Итак, утверждается, что достаточно десяти минут, чтобы познакомиться с книгой, — а можно и куда быстрее, ведь Джилберт начинает с того, что критики просто не читают произведений, о которых отзываются, — и эта мысль возникает по ходу защиты критиков, которым высокая образованность позволяет быстро ухватить суть книги. Таким образом, исподволь, на правах второстепенной идеи, постулируется право на не-чтение, которое оказывается чем-то вроде возможности, приобретенной специалистами, — особого умения ухватить главное. Но продолжение показывает, что это умение становится почти обязанностью, а критик подвергается риску слишком долго читать книгу, о которой он пишет, или, другими словами, в процессе общения с книгой важен не только вопрос времени.

• • •

Смешение искусства и критики, постулируемое Уайльдом, далее в этом эссе подводит его к тому, что он высказывает серьезные опасения по поводу чтения, причем на этот раз уже с большей определенностью.

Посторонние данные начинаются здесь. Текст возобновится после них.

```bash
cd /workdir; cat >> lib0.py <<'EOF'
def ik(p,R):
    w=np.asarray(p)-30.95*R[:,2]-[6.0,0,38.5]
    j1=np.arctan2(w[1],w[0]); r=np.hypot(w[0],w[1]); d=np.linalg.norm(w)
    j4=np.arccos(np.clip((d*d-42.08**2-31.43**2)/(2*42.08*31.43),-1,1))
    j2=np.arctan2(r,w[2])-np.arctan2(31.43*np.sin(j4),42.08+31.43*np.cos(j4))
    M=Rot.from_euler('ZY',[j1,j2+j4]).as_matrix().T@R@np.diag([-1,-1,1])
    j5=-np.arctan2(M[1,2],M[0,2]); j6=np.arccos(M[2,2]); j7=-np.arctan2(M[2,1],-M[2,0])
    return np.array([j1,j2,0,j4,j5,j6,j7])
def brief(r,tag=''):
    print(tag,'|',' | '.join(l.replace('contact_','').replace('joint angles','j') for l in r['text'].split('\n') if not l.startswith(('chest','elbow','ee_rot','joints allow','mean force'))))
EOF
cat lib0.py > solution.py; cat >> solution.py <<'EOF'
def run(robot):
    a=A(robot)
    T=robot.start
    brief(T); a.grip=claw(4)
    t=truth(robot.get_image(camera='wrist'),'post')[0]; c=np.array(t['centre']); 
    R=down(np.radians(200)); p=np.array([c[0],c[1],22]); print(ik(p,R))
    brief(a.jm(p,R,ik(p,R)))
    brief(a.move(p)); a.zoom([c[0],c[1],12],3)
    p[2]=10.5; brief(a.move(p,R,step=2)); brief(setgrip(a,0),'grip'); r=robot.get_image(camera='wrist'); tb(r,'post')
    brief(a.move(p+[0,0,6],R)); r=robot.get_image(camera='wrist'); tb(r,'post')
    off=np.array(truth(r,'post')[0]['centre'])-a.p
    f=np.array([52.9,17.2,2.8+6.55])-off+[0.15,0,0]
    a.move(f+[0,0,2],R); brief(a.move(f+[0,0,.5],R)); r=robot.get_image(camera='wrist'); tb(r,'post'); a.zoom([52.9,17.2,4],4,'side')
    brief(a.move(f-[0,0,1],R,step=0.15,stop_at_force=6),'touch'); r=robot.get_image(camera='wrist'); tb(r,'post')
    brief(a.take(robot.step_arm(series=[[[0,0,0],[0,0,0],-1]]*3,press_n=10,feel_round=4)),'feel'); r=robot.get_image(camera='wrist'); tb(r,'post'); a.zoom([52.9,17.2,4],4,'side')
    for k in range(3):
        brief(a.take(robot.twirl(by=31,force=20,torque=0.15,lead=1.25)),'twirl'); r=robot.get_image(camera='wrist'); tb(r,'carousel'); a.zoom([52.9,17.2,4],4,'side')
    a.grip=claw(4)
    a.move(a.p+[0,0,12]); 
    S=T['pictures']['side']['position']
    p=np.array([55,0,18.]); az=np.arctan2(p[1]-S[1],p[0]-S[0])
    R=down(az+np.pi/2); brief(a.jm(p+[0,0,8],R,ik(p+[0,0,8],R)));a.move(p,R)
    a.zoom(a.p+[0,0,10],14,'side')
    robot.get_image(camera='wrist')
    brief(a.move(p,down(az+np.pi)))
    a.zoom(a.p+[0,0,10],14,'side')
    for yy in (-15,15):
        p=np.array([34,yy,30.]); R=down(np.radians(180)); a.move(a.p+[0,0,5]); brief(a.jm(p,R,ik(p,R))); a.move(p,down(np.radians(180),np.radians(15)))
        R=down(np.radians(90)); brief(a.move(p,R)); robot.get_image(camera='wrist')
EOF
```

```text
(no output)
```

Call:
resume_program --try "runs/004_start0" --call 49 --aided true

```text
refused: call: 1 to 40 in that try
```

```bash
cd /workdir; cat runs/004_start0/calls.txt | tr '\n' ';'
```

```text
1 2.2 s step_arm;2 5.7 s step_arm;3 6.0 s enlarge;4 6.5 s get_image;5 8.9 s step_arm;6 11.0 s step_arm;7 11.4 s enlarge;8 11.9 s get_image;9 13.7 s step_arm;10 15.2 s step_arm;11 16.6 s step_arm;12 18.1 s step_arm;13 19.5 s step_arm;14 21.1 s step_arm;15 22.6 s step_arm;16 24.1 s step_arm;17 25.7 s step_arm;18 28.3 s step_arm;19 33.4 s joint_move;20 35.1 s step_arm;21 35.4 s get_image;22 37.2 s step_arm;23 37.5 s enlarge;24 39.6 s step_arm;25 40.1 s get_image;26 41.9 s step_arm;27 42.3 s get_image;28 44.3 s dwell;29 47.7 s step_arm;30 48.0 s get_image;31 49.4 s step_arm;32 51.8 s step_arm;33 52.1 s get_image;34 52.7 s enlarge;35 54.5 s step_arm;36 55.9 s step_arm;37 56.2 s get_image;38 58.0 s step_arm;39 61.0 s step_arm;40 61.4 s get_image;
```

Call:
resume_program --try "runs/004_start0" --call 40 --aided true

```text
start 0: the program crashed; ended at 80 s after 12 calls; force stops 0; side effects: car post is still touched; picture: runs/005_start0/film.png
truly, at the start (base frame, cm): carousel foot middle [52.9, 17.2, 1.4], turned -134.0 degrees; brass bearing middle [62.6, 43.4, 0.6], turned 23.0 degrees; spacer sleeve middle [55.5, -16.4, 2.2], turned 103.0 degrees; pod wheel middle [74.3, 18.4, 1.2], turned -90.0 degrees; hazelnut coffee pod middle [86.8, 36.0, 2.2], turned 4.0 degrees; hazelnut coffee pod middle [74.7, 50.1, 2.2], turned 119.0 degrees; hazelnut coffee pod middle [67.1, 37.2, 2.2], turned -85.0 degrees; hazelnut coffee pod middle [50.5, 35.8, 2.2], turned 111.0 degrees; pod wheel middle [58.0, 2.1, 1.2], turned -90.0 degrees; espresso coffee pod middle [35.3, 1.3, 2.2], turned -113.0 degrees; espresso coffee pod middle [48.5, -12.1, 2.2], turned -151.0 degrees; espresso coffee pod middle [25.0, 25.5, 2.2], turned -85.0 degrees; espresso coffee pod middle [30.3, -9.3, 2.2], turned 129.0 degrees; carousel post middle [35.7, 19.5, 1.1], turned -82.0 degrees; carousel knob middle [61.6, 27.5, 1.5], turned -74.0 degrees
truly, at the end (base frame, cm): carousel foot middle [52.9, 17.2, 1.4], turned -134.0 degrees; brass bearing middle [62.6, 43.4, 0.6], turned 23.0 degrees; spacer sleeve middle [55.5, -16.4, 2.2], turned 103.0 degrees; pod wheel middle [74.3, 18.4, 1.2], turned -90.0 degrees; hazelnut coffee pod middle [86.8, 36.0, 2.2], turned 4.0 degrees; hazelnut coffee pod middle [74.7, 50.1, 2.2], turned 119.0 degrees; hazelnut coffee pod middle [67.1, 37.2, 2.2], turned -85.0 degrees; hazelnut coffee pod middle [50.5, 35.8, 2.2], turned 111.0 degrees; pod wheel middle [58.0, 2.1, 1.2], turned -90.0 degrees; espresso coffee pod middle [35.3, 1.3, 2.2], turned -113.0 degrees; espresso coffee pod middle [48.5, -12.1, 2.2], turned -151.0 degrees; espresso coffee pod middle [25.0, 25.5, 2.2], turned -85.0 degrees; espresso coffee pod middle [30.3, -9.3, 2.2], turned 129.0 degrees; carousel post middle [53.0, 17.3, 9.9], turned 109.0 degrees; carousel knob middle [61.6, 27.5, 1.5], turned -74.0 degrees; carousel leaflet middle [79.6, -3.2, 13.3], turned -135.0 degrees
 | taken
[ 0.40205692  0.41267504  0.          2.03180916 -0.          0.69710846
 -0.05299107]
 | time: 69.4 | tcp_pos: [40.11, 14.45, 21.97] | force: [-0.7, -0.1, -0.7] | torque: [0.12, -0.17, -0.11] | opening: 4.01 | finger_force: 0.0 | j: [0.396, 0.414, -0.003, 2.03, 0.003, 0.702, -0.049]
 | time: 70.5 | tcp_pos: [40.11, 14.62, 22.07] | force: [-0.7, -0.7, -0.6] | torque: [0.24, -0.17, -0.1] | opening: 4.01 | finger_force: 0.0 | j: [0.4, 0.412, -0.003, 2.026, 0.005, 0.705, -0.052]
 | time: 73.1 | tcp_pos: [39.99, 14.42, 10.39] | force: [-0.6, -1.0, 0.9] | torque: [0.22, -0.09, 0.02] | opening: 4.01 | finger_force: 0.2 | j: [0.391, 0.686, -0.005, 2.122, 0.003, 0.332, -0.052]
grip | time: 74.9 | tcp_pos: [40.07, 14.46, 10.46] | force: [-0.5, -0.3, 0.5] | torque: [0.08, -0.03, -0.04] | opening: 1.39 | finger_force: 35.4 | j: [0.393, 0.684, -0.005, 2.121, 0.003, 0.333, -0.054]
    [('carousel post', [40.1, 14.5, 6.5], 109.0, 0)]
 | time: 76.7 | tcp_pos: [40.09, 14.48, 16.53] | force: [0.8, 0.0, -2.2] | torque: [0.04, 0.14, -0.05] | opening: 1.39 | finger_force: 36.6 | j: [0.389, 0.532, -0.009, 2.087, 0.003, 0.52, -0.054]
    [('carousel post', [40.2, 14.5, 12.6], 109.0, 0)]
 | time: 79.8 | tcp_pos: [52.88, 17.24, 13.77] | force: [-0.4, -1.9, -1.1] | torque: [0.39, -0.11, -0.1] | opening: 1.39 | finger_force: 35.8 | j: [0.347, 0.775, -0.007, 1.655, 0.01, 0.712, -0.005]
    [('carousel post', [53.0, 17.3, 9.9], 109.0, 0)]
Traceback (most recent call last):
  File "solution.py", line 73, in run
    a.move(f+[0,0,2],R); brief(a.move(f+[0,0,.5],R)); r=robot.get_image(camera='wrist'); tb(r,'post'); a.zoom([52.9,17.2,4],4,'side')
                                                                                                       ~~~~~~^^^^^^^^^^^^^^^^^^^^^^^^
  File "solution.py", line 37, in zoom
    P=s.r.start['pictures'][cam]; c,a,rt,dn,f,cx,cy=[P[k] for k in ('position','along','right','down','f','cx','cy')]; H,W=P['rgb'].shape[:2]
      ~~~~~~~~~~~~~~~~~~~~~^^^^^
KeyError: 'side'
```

Джилберт продолжает свое восхваление критиков и утверждает, что описывать человеческие действия труднее, чем совершить их; для начала он обращается к историческим примерам и называет поэтов, воспевших деяния античных героев, более великими, чем те, кого они воспели. Он говорит, что деяния «исчезают, едва иссякнет энергия, которая для них потребна» и что «они лишь недостойная уступка прозе жизни», а «мир создают певцы, и создают его для мечтателей».

Эрнест возражает, что если мы так высоко ставим художника, то, видимо, должны ниже оценивать роль критика. Джилберт возвращается к своей теории о том, что критика и есть искусство:

«Да ведь Критика сама искусство. И как художественное творчество предполагает развитую критическую способность, без которой его, собственно, не существует, так и Критика является творчеством в самом высоком значении слова. По сути, Критика является и творческой, и независимой».

Именно идея независимости является здесь главной, потому что она отделяет критику от литературы и искусства, освобождая ее от вторичной служебной роли, на которой она, как правило, пребывает, сообщая ей действительную самостоятельность:

«Да, независимой. Требовать от Критики какого-то низменного подражания или сходства справедливо ничуть не больше, чем требовать этого от поэзии или ваяния. По отношению к рассматриваемому им произведению искусства критик оказывается в той же ситуации, что и художник по отношению к зримому миру форм и красок или незримому миру страстей и мыслей. Для того чтобы сделать свое искусство совершенным, критику даже нет нужды отыскивать наиболее благодарный материал. Все сгодится для его целей».